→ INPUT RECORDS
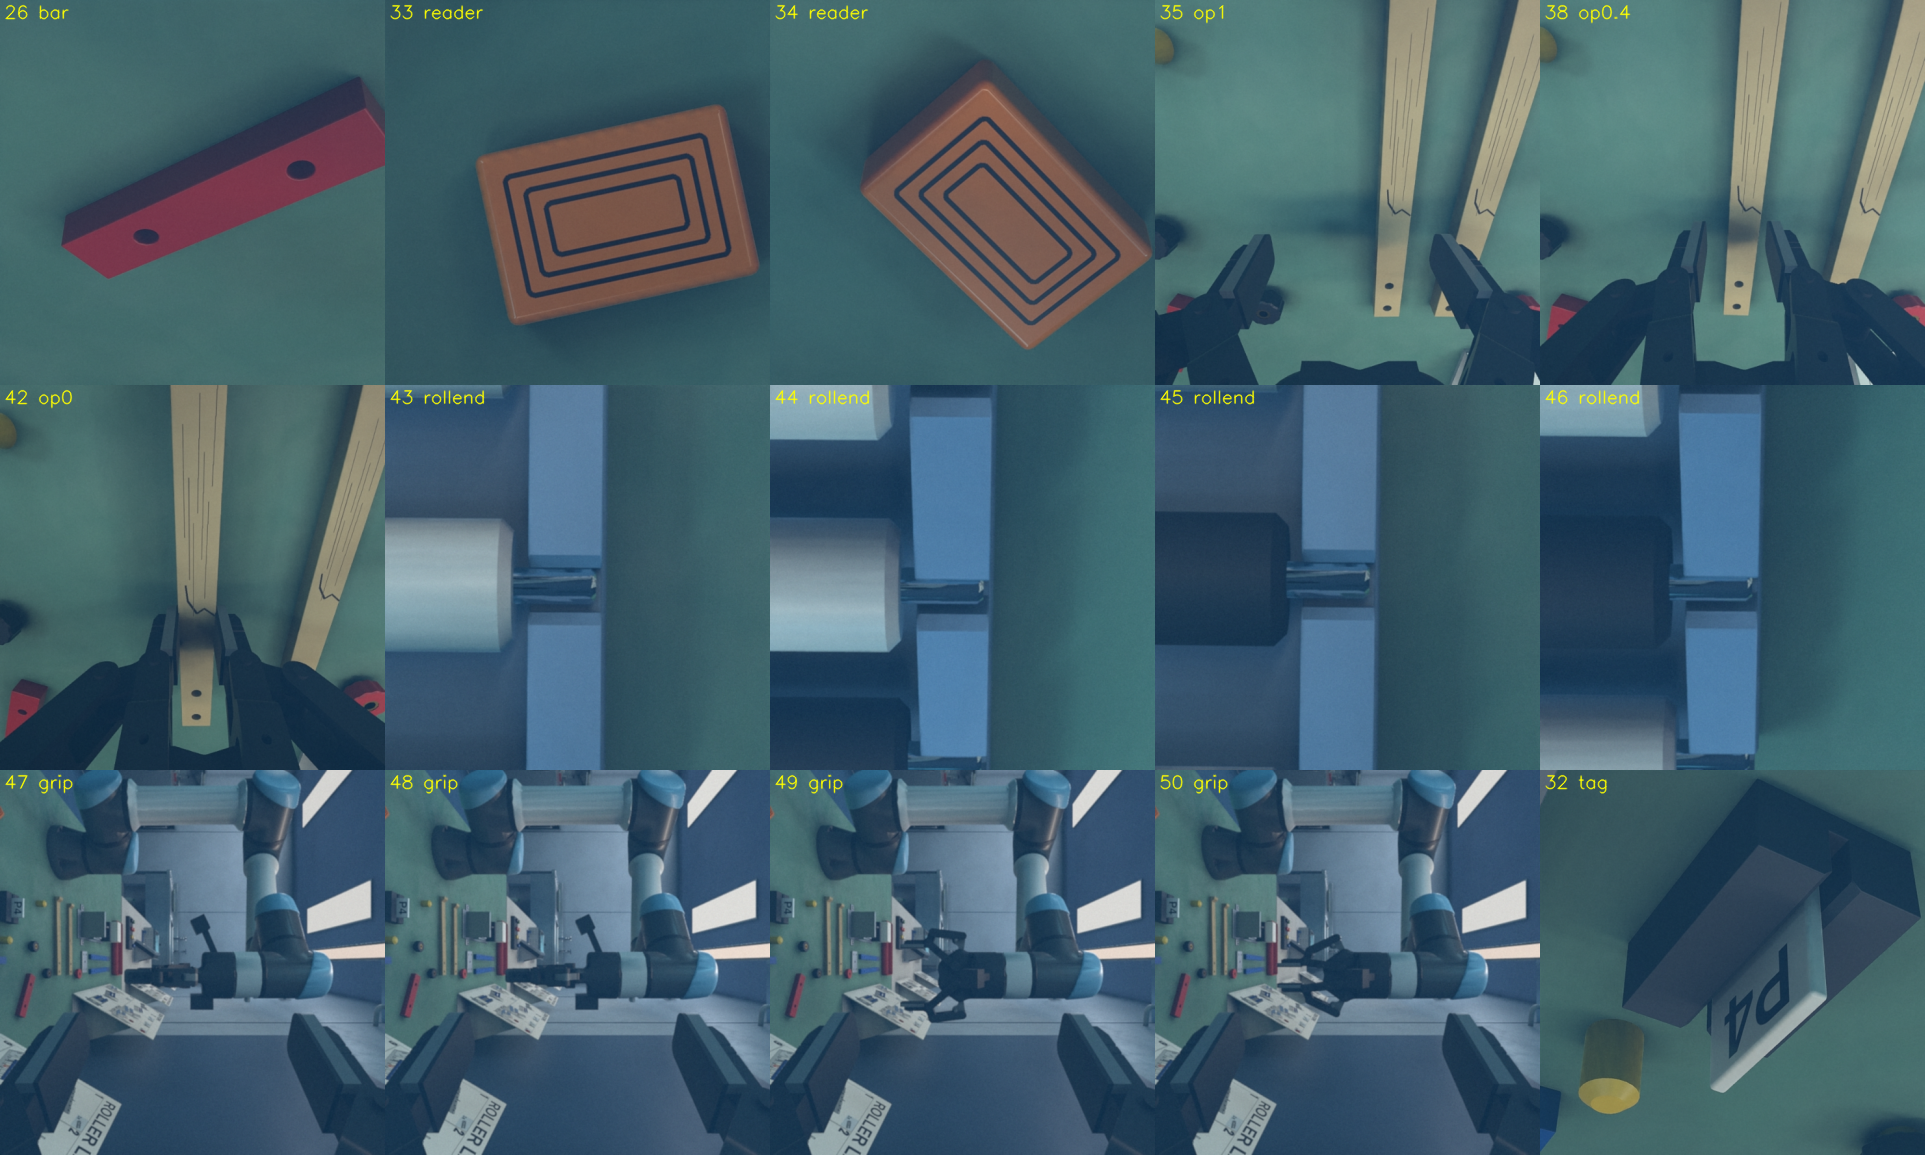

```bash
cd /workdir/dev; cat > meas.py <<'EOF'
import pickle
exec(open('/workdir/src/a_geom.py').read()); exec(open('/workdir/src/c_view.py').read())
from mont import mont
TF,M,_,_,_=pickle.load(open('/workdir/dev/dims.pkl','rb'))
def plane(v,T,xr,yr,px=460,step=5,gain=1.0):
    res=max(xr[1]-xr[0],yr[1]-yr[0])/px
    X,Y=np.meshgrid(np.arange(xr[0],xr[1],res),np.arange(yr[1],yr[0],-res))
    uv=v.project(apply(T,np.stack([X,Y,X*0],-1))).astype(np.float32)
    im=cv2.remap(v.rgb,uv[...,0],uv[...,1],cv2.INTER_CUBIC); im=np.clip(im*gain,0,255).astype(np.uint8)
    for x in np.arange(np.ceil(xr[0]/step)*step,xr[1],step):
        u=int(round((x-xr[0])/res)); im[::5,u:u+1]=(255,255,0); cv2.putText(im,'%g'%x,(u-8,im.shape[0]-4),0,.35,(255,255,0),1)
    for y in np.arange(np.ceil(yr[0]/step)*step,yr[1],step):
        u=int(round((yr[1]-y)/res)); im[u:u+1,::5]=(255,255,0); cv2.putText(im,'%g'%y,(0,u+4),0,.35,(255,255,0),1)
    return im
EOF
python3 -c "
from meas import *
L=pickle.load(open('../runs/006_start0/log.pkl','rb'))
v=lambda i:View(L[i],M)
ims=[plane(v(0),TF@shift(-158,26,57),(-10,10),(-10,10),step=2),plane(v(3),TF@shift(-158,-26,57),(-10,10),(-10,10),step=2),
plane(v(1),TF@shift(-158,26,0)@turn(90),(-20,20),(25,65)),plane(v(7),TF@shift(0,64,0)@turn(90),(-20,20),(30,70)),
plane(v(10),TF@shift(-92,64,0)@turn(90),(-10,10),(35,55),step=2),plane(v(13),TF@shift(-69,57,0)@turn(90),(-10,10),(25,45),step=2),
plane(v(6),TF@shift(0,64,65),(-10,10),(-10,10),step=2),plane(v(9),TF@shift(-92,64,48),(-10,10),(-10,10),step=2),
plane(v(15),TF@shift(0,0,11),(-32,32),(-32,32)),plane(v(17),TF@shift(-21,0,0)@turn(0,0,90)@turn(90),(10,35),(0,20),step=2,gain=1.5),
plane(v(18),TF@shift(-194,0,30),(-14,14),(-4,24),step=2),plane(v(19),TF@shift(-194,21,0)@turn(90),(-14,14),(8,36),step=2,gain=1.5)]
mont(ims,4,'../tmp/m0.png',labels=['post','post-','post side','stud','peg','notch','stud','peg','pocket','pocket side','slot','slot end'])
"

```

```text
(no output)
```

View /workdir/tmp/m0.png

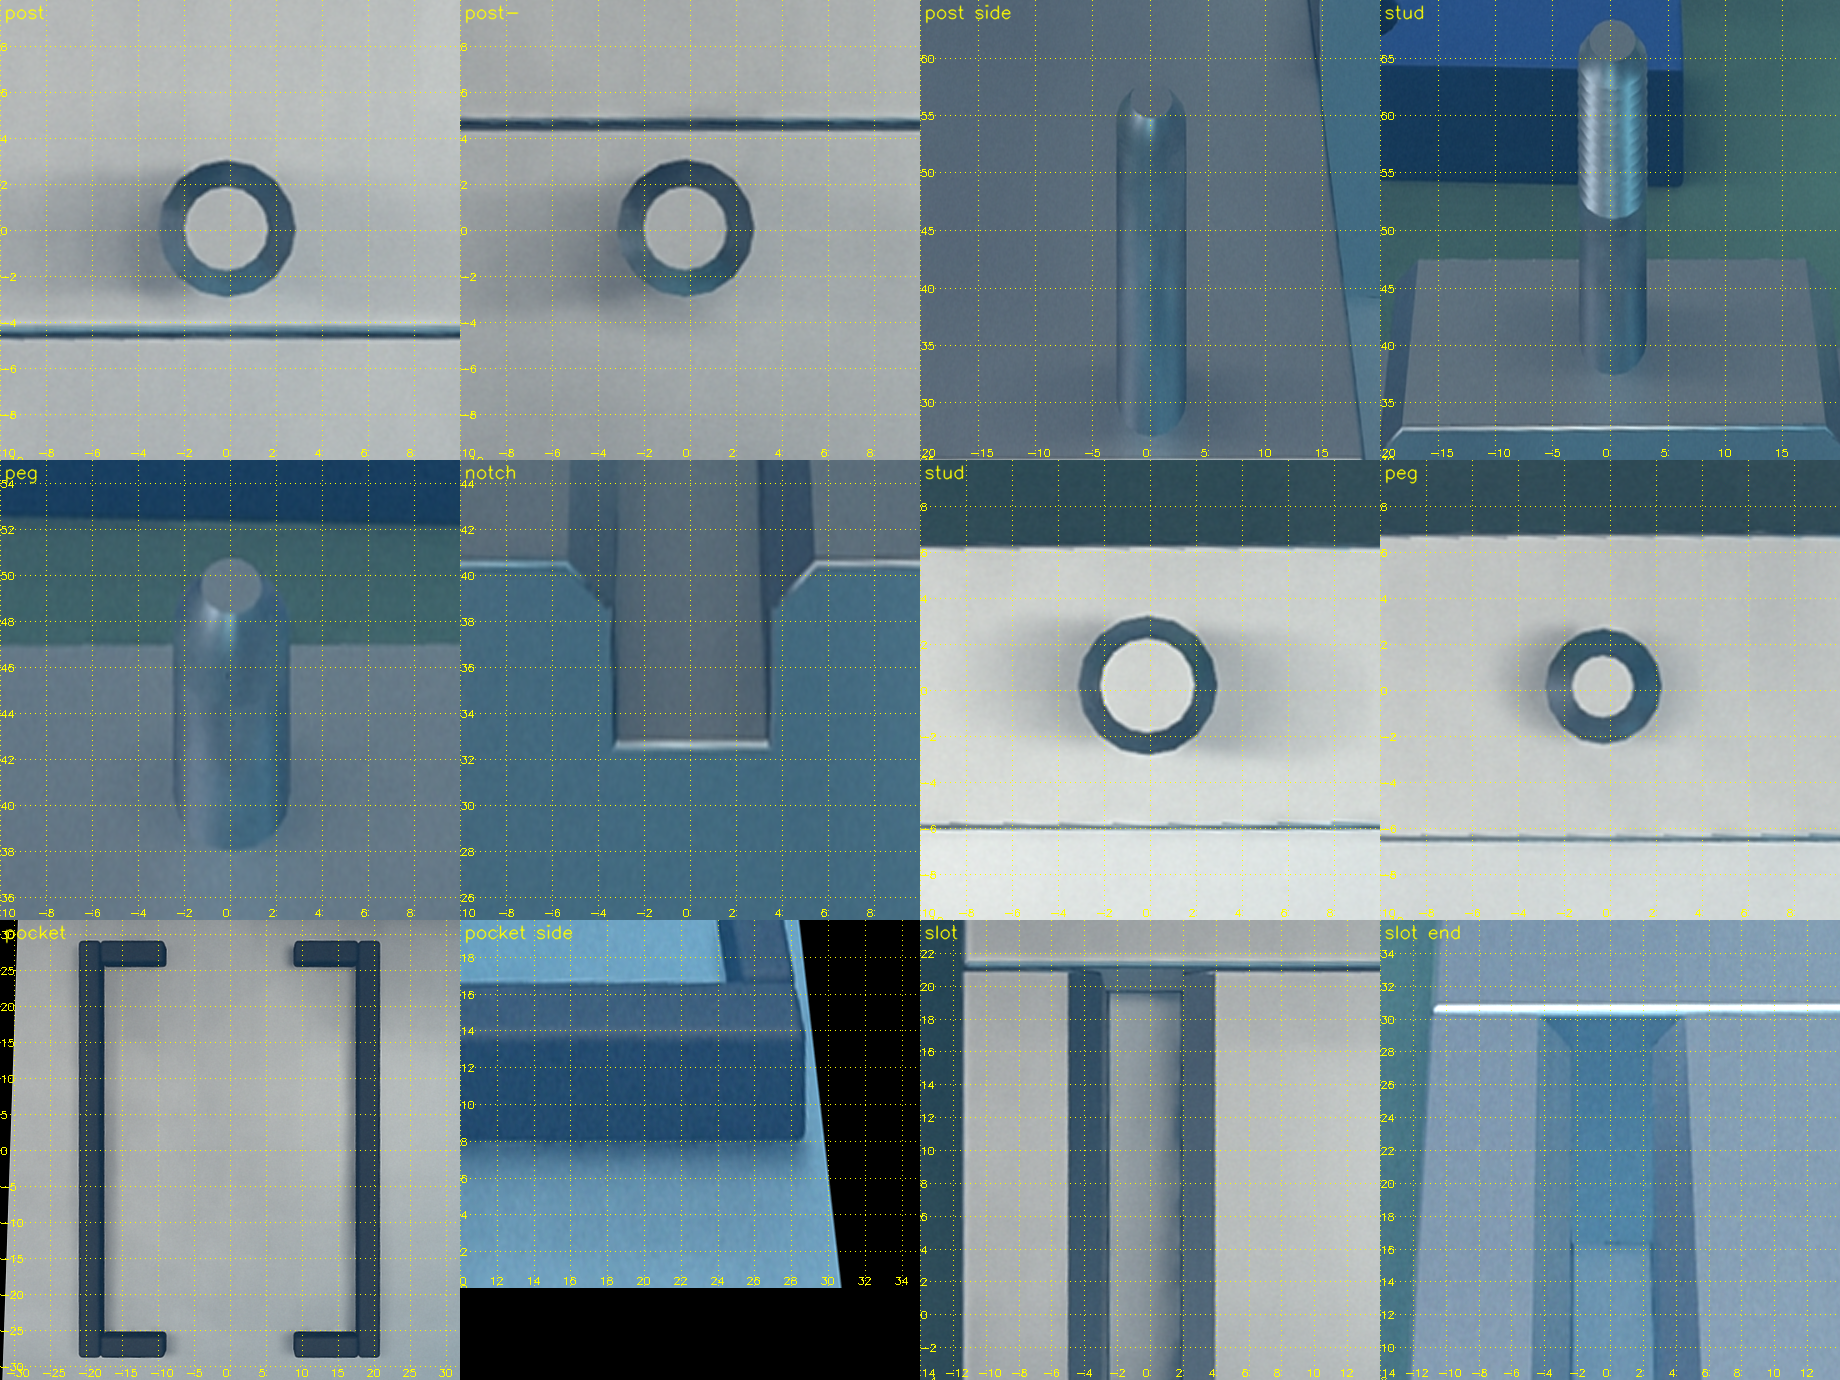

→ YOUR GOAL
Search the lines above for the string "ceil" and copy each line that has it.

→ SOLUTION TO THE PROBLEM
    for x in np.arange(np.ceil(xr[0]/step)*step,xr[1],step):
    for y in np.arange(np.ceil(yr[0]/step)*step,yr[1],step):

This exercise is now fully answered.